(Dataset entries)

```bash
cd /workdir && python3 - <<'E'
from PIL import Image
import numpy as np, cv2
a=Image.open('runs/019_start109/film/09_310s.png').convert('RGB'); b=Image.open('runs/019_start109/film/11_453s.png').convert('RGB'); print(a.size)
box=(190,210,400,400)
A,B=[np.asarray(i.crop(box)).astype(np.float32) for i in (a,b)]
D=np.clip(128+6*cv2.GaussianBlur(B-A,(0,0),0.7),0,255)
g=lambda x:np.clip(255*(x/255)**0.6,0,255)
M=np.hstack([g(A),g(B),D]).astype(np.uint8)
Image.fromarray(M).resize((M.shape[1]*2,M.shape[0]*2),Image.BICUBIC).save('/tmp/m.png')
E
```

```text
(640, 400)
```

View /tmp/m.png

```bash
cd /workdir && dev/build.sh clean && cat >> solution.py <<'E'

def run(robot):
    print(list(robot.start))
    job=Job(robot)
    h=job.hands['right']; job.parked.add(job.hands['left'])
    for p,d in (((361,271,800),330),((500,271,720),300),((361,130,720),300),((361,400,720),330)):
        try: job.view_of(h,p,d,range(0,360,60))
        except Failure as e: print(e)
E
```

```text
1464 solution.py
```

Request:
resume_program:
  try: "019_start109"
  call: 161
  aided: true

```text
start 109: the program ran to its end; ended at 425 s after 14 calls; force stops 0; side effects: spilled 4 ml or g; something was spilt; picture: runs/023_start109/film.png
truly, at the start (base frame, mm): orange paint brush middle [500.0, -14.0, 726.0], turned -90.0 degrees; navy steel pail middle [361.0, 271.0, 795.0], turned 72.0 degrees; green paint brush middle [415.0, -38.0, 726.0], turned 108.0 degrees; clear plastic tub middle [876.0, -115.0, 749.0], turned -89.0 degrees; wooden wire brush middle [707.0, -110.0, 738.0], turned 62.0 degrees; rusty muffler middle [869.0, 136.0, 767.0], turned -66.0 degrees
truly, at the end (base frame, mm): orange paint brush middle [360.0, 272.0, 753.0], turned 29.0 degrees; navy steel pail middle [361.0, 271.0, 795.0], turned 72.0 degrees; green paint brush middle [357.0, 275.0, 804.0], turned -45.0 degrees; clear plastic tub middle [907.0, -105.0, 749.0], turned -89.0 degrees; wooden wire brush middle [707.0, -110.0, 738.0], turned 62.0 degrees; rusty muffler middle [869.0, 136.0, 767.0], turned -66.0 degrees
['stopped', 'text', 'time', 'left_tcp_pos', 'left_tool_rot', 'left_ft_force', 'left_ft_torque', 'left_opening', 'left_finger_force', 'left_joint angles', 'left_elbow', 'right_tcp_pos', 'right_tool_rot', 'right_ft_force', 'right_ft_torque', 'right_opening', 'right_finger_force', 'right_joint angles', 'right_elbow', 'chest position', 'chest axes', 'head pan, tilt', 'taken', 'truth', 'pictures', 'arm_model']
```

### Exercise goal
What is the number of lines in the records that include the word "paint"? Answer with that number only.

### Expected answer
2